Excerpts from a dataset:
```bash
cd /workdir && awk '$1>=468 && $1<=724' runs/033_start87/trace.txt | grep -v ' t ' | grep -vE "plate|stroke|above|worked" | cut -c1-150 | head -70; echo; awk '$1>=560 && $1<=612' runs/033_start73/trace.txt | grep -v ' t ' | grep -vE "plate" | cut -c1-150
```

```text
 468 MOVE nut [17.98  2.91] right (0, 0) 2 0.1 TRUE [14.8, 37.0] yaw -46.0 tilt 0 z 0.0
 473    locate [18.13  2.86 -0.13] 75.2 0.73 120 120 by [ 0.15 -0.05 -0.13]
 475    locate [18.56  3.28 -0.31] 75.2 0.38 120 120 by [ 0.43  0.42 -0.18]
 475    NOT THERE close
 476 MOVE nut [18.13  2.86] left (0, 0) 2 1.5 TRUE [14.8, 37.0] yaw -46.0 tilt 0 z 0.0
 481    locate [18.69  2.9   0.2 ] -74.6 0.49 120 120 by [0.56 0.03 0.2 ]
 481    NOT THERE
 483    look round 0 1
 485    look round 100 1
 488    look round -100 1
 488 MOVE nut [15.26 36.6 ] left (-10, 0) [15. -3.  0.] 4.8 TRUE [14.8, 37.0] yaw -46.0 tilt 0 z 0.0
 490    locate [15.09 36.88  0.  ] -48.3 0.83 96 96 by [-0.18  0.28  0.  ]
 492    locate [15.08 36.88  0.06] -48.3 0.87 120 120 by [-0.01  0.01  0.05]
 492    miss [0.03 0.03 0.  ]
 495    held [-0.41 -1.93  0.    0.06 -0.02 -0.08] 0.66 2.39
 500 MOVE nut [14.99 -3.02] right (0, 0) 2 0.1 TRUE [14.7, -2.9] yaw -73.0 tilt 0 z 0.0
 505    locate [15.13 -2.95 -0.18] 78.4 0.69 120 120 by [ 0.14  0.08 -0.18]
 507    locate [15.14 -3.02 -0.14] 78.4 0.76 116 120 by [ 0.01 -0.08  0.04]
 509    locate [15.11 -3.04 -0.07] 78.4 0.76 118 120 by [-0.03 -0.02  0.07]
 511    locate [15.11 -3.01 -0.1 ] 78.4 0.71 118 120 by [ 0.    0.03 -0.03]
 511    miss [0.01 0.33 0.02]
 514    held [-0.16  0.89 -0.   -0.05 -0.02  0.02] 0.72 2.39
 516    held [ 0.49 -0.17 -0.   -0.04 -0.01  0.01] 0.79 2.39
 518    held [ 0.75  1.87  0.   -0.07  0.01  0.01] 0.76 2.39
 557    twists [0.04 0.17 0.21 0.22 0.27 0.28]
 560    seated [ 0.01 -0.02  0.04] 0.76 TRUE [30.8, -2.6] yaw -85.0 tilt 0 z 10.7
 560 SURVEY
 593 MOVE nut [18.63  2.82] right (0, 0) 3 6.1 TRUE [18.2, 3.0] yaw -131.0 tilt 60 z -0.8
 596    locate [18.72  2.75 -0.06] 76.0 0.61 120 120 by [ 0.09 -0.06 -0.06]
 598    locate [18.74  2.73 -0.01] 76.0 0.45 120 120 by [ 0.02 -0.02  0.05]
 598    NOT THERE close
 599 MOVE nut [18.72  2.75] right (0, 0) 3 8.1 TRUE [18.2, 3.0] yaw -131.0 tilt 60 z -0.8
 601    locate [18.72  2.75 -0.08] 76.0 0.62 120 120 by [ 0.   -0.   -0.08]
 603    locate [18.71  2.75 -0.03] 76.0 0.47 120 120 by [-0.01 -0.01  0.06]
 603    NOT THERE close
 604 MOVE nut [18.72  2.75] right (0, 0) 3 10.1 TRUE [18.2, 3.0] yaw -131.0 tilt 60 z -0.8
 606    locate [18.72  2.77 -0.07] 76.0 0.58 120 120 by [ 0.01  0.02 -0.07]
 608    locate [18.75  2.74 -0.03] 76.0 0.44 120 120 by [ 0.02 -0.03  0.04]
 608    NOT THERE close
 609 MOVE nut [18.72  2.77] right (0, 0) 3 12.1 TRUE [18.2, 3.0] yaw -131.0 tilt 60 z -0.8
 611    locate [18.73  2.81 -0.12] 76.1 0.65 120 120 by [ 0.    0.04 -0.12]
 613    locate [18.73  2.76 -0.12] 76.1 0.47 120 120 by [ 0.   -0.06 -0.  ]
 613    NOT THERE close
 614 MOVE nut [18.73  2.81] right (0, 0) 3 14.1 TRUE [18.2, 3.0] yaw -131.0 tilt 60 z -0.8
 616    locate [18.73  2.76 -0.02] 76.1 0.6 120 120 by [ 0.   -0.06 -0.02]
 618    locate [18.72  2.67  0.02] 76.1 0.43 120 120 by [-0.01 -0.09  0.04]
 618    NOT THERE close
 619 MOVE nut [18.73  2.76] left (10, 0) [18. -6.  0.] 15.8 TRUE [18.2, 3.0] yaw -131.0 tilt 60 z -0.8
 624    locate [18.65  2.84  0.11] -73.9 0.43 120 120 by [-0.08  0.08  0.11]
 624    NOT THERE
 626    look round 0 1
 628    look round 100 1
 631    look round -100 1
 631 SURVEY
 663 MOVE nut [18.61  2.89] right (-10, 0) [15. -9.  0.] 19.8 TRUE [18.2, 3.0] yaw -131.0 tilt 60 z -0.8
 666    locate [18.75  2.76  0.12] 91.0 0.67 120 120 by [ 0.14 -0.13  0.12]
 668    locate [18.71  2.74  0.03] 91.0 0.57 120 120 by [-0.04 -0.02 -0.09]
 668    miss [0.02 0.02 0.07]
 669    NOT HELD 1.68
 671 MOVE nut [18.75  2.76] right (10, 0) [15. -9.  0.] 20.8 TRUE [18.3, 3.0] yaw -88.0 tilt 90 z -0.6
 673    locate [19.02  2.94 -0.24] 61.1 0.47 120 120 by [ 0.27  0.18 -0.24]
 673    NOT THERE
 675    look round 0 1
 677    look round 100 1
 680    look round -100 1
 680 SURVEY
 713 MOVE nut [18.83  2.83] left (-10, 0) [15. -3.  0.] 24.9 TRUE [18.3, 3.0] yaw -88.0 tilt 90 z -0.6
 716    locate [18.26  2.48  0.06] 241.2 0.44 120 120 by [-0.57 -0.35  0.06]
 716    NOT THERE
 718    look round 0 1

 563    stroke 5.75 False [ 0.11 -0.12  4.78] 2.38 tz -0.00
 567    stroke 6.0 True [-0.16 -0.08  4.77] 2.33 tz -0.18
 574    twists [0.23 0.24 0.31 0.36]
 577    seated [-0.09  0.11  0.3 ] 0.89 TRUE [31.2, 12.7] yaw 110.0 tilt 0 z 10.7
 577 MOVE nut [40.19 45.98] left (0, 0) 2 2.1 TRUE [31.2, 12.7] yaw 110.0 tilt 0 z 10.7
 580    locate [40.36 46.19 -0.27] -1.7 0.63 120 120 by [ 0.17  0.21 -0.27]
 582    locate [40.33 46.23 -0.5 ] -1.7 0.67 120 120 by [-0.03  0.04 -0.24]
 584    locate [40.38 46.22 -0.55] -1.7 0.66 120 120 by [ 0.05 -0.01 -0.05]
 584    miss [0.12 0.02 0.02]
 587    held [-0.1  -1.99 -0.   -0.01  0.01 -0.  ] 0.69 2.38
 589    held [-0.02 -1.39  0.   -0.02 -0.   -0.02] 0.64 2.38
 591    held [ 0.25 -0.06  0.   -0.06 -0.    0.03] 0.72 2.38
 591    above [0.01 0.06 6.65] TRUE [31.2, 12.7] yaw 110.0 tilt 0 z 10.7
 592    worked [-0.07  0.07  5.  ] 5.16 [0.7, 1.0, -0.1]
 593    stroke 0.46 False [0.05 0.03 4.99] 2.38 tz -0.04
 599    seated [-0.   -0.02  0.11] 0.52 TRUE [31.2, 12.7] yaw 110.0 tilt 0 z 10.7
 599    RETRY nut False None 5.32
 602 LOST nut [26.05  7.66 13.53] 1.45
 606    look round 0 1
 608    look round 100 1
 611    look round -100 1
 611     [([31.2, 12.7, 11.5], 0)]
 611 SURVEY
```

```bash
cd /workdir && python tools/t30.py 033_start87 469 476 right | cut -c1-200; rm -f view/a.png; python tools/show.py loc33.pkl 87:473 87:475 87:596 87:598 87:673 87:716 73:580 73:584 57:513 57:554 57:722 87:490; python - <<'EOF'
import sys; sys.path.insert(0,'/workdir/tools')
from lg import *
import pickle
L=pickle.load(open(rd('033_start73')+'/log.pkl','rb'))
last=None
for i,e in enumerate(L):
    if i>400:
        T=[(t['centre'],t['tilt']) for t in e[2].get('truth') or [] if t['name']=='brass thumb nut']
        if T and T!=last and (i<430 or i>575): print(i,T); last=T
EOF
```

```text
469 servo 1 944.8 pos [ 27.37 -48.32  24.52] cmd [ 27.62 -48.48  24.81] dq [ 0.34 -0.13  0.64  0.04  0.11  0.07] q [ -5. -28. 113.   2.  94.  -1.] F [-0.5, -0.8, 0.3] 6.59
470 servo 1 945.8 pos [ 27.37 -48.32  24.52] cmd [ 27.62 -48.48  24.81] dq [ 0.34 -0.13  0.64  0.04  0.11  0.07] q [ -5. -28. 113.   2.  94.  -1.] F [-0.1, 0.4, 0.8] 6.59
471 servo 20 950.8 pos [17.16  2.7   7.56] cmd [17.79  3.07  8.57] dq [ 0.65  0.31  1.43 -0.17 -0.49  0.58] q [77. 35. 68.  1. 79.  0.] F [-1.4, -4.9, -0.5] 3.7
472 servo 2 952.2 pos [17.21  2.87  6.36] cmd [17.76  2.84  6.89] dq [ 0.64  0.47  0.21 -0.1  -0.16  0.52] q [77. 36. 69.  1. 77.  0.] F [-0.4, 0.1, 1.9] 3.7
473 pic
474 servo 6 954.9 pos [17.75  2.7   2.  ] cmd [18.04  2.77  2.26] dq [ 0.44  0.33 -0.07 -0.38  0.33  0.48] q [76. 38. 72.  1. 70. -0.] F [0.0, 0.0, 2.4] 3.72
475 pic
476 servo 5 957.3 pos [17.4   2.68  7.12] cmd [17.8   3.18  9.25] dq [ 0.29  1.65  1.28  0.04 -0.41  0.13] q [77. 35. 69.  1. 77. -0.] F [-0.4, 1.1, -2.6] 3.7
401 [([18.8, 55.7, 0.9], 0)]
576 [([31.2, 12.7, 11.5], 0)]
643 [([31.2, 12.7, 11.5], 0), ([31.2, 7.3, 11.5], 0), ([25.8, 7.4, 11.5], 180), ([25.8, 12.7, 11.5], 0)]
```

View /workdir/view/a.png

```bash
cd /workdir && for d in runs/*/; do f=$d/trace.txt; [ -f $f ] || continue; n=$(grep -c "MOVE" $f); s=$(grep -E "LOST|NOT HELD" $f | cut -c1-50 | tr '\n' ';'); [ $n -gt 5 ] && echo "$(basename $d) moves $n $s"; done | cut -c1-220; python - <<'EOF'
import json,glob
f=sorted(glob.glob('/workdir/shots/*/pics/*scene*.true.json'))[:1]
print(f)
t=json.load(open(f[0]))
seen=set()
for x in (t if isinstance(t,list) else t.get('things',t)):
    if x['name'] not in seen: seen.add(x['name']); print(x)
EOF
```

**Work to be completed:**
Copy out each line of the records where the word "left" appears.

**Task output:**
 476 MOVE nut [18.13  2.86] left (0, 0) 2 1.5 TRUE [14.8, 37.0] yaw -46.0 tilt 0 z 0.0
 488 MOVE nut [15.26 36.6 ] left (-10, 0) [15. -3.  0.] 4.8 TRUE [14.8, 37.0] yaw -46.0 tilt 0 z 0.0
 619 MOVE nut [18.73  2.76] left (10, 0) [18. -6.  0.] 15.8 TRUE [18.2, 3.0] yaw -131.0 tilt 60 z -0.8
 713 MOVE nut [18.83  2.83] left (-10, 0) [15. -3.  0.] 24.9 TRUE [18.3, 3.0] yaw -88.0 tilt 90 z -0.6
 577 MOVE nut [40.19 45.98] left (0, 0) 2 2.1 TRUE [31.2, 12.7] yaw 110.0 tilt 0 z 10.7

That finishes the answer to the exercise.